While the scale of the misspent funds is alarming, I’m heartened to see independent oversight bodies like the HHS OIG conducting rigorous audits. Their findings will hopefully spur much-needed reforms to strengthen Medicaid program integrity.
Clearly there are significant gaps in how states manage Medicaid eligibility and enrollment data. This latest report underscores the need for better data sharing, verification procedures and internal controls across state Medicaid agencies. Modernizing these systems should be a priority.
Agreed. Improving data management and coordination between state and federal Medicaid programs is crucial to prevent these kinds of erroneous payments in the future.
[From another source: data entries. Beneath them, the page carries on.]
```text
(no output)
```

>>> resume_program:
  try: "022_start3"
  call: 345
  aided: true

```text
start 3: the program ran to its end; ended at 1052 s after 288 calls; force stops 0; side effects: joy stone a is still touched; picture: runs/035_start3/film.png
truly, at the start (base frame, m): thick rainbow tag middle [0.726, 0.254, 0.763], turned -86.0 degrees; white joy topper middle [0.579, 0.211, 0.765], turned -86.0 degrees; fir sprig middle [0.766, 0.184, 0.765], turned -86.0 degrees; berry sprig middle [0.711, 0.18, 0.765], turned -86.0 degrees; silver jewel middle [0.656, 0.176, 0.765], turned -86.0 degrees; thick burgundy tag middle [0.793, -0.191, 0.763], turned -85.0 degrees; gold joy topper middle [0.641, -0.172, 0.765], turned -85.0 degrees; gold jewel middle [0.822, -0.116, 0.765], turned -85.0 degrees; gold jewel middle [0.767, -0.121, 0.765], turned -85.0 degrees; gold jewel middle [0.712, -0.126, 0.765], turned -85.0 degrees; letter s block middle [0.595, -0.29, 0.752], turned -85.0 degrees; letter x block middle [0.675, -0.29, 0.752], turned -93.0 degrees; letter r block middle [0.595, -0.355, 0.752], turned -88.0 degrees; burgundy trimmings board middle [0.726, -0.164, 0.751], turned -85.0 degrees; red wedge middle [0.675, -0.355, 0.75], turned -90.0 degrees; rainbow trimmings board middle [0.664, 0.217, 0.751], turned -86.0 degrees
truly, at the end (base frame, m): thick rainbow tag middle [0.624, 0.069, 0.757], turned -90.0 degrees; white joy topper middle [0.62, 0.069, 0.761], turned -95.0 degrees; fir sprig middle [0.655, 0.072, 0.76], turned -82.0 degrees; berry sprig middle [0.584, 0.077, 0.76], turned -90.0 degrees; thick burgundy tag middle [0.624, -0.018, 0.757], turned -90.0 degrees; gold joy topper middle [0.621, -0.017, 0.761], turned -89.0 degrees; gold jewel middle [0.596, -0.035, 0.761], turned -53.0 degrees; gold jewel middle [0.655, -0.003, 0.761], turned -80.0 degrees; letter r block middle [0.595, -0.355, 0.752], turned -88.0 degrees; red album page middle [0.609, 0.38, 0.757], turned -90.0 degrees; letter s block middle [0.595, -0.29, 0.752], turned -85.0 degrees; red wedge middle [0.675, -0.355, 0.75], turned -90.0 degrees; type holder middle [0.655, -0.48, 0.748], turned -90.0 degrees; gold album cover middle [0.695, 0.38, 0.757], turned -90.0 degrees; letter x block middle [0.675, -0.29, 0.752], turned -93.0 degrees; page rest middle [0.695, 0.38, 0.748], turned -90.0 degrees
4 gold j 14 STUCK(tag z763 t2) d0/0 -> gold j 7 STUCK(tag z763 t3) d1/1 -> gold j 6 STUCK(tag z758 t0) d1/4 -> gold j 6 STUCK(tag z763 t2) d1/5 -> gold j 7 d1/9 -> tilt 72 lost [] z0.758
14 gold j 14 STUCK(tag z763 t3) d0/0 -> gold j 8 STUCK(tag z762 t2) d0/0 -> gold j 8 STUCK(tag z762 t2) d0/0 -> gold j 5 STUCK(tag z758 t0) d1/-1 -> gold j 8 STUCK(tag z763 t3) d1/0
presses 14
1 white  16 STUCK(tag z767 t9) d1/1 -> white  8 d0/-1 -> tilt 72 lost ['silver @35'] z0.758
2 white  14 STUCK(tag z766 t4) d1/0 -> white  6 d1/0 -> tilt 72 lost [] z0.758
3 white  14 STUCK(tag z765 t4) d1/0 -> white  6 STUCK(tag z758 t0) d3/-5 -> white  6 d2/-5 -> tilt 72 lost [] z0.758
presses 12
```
While the scale of these erroneous payments is troubling, I’m curious to understand the root causes. Were these simply administrative errors, or are there deeper systemic issues at play? Addressing the underlying problems is key to ensuring responsible use of taxpayer dollars.
Good point. The report should examine the specific reasons behind these improper payments so policymakers can implement effective solutions. Transparency around the audit findings will be important.
This is a troubling report, but not entirely surprising given the well-documented challenges in managing large government healthcare programs. Rooting out waste and abuse should be an ongoing priority, not just a one-off effort.
You make a fair point. Vigilance and continuous improvement are needed to ensure responsible stewardship of taxpayer dollars in Medicaid and other government programs.
This report highlights the need for greater data transparency and accountability across state Medicaid agencies. Taxpayers deserve to know how their money is being spent, and where inefficiencies or mismanagement are occurring.